Taux - Dette Souveraine
Taux - Dette Souveraine
La France émet encore à taux négatif
Comme les autres valeurs refuge du marché, les obligations de l'Hexagone ont bénéficié du retour de l'aversion pour le risque des investisseurs, dans un contexte mondial mouvementé et de craintes de ralentissement de la croissance. L'Agence France Trésor a ainsi émis ce matin pour 9,74 milliards d'euros à 3, 5 et 6 ans à des rendements respectifs de -0,59%, -0,50% et 0,40%. La demande a été soutenue sur l'ensemble des échéances, de plus de 2 fois supérieure à l'offre en moyenne.
"Il y a un mouvement de fuite vers les valeurs refuge depuis l'épidémie de coronavirus, et la France s'en sort plutôt bien par rapport aux autres pays 'core' de la zone euro", explique ainsi Jean-Christophe Machado, stratégiste taux chez Natixis. Ainsi, alors que le dix ans français se traitait en territoire positif le 13 janvier dernier -jour où le premier cas de coronavirus a été détecté hors de Chine - il est désormais situé à -0,21%. En un mois, le taux des obligations de l'Hexagone a ainsi diminué de 30 points de base, "ce qui constitue un fort rallye" de la part des investisseurs, souligne le stratégiste de Natixis.
La France se démarque par rapport à sa voisine allemande, dont le rendement des titres souverains a également diminué, mais dans une moindre mesure, les investisseurs étant à la recherche d'obligations de qualité, mais offrant un minimum de rendement. Pour cette raison, "le spread France/Allemagne [l'écart de taux, ndlr] s'est resserré de 2 à 3 points de base depuis le 13 janvier", poursuit Jean-Christophe Machado.

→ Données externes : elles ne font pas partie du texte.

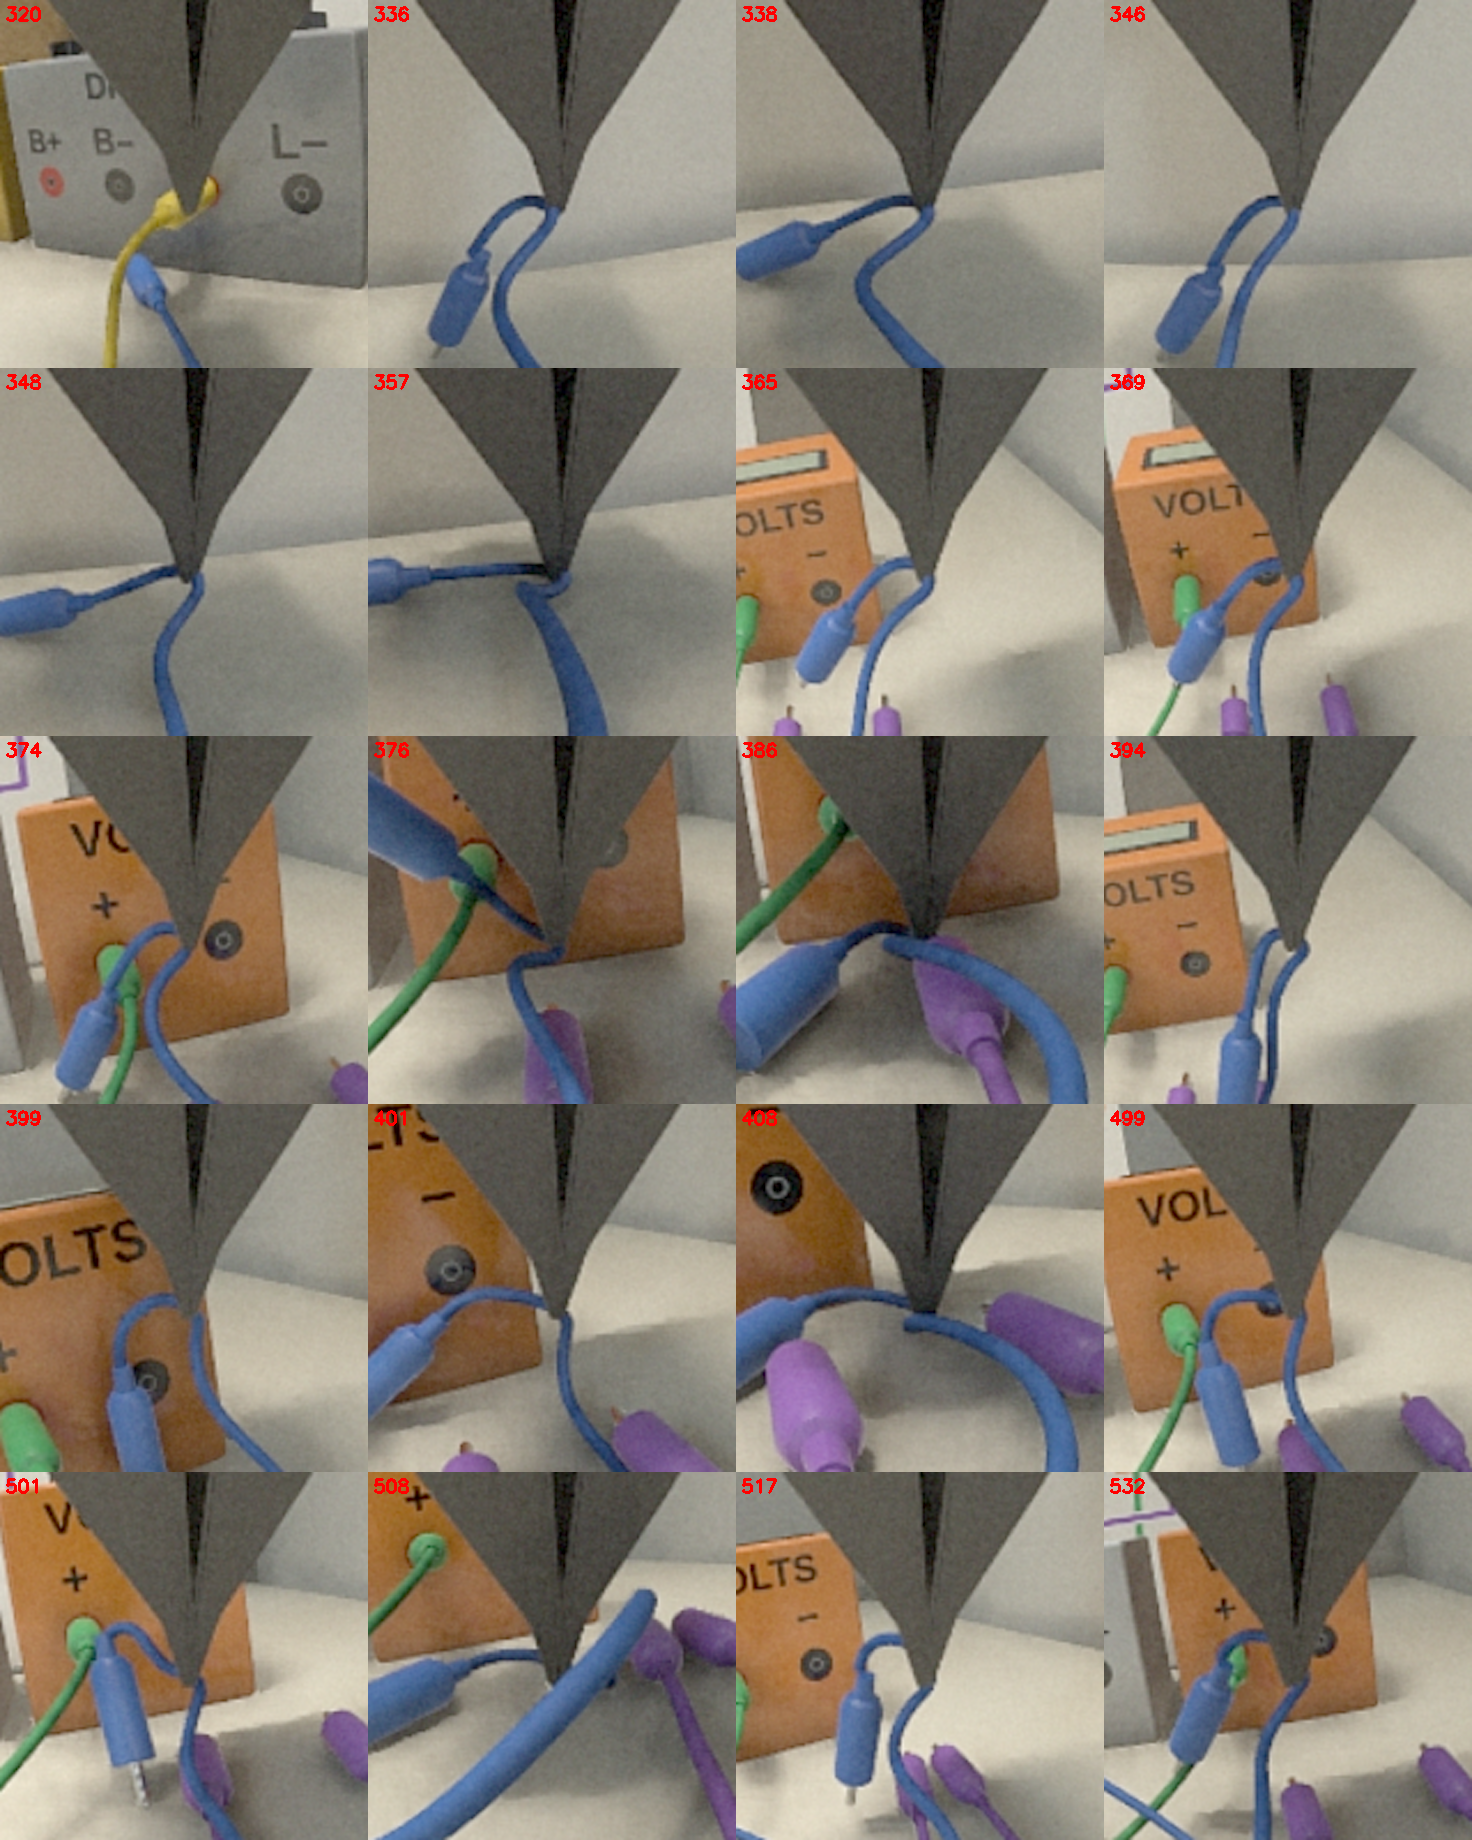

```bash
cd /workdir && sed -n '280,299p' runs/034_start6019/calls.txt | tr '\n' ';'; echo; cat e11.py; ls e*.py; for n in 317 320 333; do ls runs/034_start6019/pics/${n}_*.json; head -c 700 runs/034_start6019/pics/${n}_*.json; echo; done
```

Certes, les marchés actions ont pour le moment bien résisté aux inquiétudes liées à l'épidémie de coronavirus, mais la baisse des rendements des obligations souveraines les mieux notées souligne tout de même la volonté des investisseurs de se protéger. Deux évolutions sont possibles sur les marchés dans les prochaines semaines, en fonction des informations qui seront diffusées sur l'épidémie. Soit le rendement des titres les mieux notés de la zone euro continue de baisser, et le marché actions finit par flancher, si la Chine annonce une recrudescence des cas de coronavirus ou une nouvelle façon de comptabiliser les malades : "Ceci entraînerait une dégradation de la confiance dans les autorités chinoises et une nouvelle ruée des investisseurs vers les actifs les plus sûrs", explique encore Jean-Christophe Machado. Dans ce cas, le rendement des titres français à dix ans pourrait descendre jusque -0,3% (contre -0,18% actuellement). Soit au contraire, le nombre de cas se stabilise et les taux français devraient remonter dans la foulée.